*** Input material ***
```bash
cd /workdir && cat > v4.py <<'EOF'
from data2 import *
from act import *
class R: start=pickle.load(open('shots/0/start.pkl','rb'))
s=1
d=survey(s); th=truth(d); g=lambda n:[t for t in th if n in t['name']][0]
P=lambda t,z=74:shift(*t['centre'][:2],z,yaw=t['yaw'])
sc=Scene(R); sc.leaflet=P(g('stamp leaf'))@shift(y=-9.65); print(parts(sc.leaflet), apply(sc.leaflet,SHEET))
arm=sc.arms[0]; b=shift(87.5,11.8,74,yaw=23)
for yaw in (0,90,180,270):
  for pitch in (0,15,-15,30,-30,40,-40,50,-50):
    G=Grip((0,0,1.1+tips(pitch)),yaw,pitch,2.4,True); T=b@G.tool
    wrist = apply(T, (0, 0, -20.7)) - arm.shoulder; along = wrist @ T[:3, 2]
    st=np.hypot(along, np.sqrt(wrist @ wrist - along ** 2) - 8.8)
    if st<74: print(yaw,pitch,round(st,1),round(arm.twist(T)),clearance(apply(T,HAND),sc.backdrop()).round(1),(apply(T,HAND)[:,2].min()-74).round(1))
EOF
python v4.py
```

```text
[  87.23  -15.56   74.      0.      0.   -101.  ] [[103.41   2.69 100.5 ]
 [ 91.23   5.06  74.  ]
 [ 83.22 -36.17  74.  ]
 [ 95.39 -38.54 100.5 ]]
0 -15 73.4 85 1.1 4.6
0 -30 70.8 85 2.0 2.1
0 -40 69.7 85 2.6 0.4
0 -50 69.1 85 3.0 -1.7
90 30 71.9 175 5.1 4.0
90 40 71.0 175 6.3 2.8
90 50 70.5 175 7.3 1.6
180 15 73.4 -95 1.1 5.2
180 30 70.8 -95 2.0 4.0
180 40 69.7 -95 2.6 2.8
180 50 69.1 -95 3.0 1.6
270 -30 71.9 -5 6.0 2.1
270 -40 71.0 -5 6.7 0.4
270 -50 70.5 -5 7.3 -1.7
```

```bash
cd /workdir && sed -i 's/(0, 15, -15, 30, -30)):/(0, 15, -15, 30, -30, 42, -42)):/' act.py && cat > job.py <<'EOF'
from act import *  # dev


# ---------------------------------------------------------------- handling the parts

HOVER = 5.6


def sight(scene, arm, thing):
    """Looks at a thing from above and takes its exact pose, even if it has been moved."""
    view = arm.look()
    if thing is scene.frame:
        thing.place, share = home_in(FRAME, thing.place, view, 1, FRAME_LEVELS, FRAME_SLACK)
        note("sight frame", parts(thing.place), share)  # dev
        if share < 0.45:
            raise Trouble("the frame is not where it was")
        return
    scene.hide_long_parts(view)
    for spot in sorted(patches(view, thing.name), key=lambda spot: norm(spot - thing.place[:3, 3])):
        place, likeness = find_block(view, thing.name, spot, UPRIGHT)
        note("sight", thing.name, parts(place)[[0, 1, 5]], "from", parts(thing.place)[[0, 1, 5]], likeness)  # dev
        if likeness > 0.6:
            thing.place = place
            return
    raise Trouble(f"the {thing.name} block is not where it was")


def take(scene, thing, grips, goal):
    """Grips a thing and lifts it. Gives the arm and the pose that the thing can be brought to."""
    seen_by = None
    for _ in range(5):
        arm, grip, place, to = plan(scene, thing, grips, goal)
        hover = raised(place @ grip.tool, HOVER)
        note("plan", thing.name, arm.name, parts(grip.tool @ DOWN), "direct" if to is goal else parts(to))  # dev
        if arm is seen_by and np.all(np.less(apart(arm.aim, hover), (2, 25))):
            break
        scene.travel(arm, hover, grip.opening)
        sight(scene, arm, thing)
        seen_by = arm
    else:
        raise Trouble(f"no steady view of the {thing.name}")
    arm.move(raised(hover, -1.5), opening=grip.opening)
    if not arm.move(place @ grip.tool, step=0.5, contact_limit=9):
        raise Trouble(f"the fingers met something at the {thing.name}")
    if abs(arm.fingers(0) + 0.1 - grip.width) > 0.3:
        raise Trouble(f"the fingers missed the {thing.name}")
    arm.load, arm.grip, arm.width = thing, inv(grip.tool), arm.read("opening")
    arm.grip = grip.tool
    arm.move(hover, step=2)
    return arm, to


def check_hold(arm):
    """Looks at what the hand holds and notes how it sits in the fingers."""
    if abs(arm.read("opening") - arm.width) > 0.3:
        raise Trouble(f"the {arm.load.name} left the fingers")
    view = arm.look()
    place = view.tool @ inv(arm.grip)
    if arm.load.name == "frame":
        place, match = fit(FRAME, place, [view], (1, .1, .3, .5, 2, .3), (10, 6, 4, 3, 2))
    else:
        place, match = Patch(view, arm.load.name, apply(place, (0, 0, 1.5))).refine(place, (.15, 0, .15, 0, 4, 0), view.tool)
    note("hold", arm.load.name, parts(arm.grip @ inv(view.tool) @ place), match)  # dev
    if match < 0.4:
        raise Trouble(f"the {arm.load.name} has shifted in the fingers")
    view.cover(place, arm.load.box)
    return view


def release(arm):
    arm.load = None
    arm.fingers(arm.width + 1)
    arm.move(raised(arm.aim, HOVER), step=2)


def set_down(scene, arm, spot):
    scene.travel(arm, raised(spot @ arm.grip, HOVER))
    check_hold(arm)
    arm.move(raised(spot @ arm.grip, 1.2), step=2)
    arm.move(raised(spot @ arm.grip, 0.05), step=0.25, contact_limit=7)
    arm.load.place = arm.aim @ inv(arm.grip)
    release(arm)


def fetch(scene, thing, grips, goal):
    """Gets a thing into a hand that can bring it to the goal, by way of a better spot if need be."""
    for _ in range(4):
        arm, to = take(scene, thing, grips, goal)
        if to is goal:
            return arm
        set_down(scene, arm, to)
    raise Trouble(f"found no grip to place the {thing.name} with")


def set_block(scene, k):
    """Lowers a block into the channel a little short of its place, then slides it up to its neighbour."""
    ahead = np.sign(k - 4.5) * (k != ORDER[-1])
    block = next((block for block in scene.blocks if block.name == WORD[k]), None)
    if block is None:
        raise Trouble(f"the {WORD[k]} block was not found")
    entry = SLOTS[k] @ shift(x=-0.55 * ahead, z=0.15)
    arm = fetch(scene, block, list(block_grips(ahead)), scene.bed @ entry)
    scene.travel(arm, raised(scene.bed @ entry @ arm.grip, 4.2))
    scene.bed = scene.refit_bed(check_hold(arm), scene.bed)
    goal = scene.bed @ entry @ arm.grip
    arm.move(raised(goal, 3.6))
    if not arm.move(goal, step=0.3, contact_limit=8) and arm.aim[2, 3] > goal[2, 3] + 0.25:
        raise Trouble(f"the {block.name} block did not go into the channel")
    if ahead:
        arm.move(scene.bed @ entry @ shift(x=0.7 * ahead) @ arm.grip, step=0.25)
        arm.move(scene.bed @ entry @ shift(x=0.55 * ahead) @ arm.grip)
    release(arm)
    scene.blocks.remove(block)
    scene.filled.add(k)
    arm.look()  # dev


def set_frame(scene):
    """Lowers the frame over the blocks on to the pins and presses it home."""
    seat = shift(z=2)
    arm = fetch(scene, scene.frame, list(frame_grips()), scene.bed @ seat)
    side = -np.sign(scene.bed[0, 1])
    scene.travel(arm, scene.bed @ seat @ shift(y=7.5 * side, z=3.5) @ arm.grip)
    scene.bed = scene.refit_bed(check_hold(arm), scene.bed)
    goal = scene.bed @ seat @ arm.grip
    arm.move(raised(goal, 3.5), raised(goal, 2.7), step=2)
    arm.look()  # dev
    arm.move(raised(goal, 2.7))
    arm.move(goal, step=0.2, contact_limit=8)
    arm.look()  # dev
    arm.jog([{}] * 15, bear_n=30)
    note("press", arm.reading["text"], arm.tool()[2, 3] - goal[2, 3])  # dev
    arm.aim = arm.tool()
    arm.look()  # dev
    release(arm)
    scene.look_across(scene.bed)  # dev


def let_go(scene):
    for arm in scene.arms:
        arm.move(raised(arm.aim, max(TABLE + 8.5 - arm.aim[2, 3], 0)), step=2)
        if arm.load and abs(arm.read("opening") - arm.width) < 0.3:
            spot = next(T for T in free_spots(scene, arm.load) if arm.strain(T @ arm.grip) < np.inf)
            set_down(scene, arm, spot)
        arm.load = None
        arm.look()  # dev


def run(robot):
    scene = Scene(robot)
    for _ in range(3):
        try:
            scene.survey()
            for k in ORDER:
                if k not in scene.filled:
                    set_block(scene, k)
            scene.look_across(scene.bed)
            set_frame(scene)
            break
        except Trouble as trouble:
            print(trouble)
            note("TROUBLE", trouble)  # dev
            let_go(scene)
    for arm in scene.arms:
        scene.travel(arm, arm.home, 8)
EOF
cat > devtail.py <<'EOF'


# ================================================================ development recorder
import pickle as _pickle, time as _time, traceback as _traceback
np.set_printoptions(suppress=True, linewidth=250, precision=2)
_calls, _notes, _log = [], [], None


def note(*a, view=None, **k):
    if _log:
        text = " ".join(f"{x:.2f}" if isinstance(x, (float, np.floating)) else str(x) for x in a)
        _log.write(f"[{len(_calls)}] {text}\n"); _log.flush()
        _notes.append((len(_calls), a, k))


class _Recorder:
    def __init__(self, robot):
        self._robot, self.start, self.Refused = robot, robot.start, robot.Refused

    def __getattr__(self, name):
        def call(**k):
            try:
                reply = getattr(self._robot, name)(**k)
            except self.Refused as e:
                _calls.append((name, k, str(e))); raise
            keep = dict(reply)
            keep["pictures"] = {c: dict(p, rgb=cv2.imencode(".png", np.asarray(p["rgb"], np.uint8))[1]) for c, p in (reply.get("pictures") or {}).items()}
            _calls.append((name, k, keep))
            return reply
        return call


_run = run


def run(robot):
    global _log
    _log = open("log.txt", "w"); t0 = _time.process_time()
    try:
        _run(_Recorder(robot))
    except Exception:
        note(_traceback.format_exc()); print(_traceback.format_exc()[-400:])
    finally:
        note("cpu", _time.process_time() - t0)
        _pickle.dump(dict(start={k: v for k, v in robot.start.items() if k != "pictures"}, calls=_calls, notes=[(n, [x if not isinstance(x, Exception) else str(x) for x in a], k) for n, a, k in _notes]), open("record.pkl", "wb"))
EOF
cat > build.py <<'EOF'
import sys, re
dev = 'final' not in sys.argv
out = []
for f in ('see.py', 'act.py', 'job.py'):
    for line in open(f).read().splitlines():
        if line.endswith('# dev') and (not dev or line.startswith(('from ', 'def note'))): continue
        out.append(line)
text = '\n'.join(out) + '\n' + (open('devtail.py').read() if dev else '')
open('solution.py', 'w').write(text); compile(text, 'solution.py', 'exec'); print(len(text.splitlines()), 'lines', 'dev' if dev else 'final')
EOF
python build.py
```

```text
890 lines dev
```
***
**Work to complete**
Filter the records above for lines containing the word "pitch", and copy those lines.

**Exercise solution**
  for pitch in (0,15,-15,30,-30,40,-40,50,-50):
    G=Grip((0,0,1.1+tips(pitch)),yaw,pitch,2.4,True); T=b@G.tool
    if st<74: print(yaw,pitch,round(st,1),round(arm.twist(T)),clearance(apply(T,HAND),sc.backdrop()).round(1),(apply(T,HAND)[:,2].min()-74).round(1))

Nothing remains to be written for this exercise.